Изменить размер шрифта - +
И сейчас тоже. Но сейчас к этой тоске примешивалось другое чувство, истинное счастье — рядом с ней тоже был необыкновенно смертный человек, и то, что они умрут оба, особенно сближало, позволяя принять и этот закон.

— Ну ладно, — сказал он. — Я чайку принесу.

— Чудесно. А потом?

— А потом я тебе покажу, как это у нас.

— Что, иначе?

— Совсем иначе.

— Ну прости, милый. Я тебя грубо изнасиловала, да?

— Что ты, Кать. Очень познавательно, правда. Но у нас совсем не так. Мы сейчас попробуем, только у нас так устроено, что нужно время восстановиться. У вас, наверное, не так, да?

— Так, так. Но вы же, пыынеры, всегда готовы…

— Всегда готовы только почетные пыынеры. А я обычный.

Он пошел в кухню — она успела заметить, что все-таки ей достался замечательный инопланетянин, высокий, тонкий, при этом без всякой болезненной хилости. Теперь было время рассмотреть комнату: она не видела толком названий его книг, но по обложкам угадывала стандартный набор плюс страшное количество фотоальбомов (главным образом природа; мы, значит, изучаем земную фауну?). Компьютер был титанически навороченный, с серебристым корпусом, идеально плоским монитором не меньше двадцати трех в диагонали, четырьмя колонками по углам жилища — вообще чувствовалось, что все деньги уходят сюда. Прочая обстановка была явно хозяйская; Игорь проговорился однажды, что квартиру снимает, потому что с родителями жить не хочет.

Он вернулся с двумя кружками жасминового чая, потом принес миску мелких желтых шариков.

— Это наша инопланетная еда.

— Ну ты подумай! Альфа Козерога, а жрут кукурузу с сыром.

— Это только кажется, что кукуруза.
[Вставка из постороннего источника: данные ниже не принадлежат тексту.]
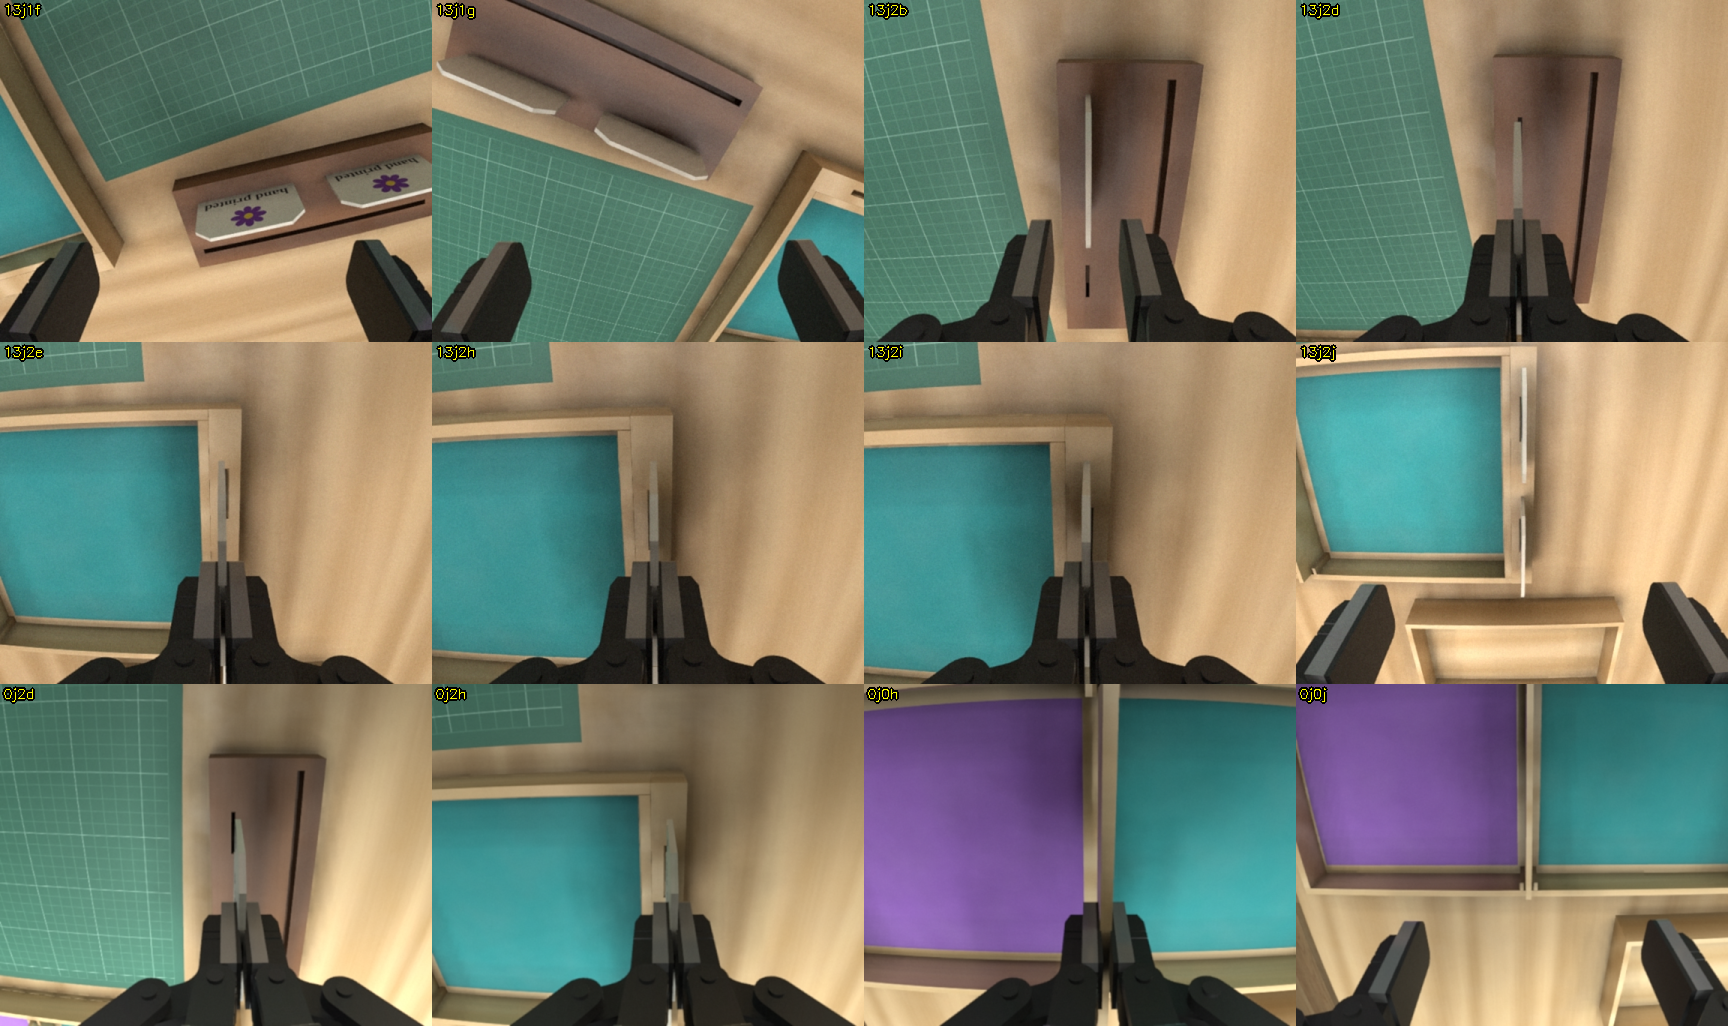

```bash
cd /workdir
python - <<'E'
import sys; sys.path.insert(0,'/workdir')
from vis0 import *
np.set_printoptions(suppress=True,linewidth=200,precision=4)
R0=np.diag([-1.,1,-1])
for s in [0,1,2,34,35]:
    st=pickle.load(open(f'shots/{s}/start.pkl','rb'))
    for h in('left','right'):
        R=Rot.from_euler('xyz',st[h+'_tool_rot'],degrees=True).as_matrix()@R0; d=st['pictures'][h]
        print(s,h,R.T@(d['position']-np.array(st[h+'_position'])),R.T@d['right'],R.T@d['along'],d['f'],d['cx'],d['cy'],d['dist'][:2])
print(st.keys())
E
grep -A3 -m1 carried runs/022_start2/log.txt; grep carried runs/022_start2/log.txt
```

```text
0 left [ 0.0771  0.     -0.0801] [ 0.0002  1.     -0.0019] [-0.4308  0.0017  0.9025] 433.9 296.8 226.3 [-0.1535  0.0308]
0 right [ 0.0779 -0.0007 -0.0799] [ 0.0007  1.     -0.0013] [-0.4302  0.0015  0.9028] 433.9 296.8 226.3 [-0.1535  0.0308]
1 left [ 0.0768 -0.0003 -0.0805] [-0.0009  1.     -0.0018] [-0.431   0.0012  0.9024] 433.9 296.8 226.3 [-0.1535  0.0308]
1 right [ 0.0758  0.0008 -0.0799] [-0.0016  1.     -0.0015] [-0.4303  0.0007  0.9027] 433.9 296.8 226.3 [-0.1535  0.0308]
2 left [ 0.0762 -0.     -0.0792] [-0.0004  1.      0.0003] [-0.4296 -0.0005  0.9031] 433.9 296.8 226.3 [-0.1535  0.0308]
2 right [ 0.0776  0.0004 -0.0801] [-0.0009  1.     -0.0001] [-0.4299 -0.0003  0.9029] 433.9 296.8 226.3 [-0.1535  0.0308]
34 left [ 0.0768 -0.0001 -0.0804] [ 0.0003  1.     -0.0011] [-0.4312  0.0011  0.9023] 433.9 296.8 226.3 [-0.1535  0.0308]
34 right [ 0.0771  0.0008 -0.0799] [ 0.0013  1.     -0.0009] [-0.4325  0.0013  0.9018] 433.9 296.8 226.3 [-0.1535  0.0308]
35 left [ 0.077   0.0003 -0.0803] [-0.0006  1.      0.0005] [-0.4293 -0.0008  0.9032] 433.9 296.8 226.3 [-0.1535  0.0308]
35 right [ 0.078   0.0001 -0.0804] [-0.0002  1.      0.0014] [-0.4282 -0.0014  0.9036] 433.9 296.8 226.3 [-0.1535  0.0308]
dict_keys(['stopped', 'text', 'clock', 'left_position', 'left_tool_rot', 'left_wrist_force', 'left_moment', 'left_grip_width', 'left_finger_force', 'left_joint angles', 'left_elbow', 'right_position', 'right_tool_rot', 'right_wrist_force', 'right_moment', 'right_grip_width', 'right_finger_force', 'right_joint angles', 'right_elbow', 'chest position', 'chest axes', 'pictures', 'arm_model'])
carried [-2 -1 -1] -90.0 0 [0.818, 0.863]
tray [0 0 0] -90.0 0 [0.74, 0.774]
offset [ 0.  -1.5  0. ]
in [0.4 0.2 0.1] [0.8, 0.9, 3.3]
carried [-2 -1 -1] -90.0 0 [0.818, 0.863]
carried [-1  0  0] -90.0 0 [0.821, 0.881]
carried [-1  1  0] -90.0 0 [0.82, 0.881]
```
На самом деле это наша секретная вещь, ужасно сытная. Каждый шар возвращает силу и приносит день жизни.

— Ну, дней на пять я себе уже наела.

— Учти, я нарушаю все инструкции, давая тебе такую еду.

— Тебя теперь вызывать ковер, отнимать зверьки, лишать шары?

— Очень быть дорого каждый раз вызывать ковер из Москва на альфа Козерога. Мне присылать секретная шифровка: Юстас, Юстас, где шары? Почему кормить самка? Я выкрутиться, отвечать, что иначе она пожрать я. Быть вынужден утолять страшный посткоитальный аппетит. Не ешь много, станешь слишком толстая, я разлюбить, улететь.

— А работа?

— Какая работа, когда тебя толстая самка преследует сексуальными домогательствами…

— Да, да. Кстати о домогательствах. Ты съел шар? Восстановился? Ты, помнится, хотел мне показать, как это делают у вас…

— Да, сейчас. Обязательно. Я только отнесу чашки.

Аккуратист, подумала она, какая прелесть.

— Ну вот, — сказал он, ложась рядом. — Единственная просьба: не закрывать глаза, у нас это не принято. Почему у вас закрывают глаза, ты не знаешь?

— Вообще догадываюсь. Чтобы не увидеть родное лицо, искаженное гримасой похоти.

— А. Ну ладно. Я постараюсь не искажаться. Тем более, что какая же это похоть?

Дальнейшее было странно, почти статично и все же трудноописуемо.

Надо заметить, что в физической стороне любви вообще много такого, о чем лучше не думать. Всякий человек, которому случалось испытывать сильное физическое притяжение, отлично понимает, что, например, Отелло убил Дездемону не потому, что ее оклеветал Яго, рядом случился соблазнительный Кассио и т. д., а потому, что чувственному мавру с самого начала хотелось задушить хрупкую белую женщину с чертами виктимности, и сама она отлично знала, что этим кончится, и сознательно на это шла, еще отчасти его и провоцируя; настоящая трагедия получилась бы, обойдись Шекспир вовсе без темы клеветы и оставь на уединенном острове только мавра, венецианку и их странные игры, обреченные прийти именно к такому исходу.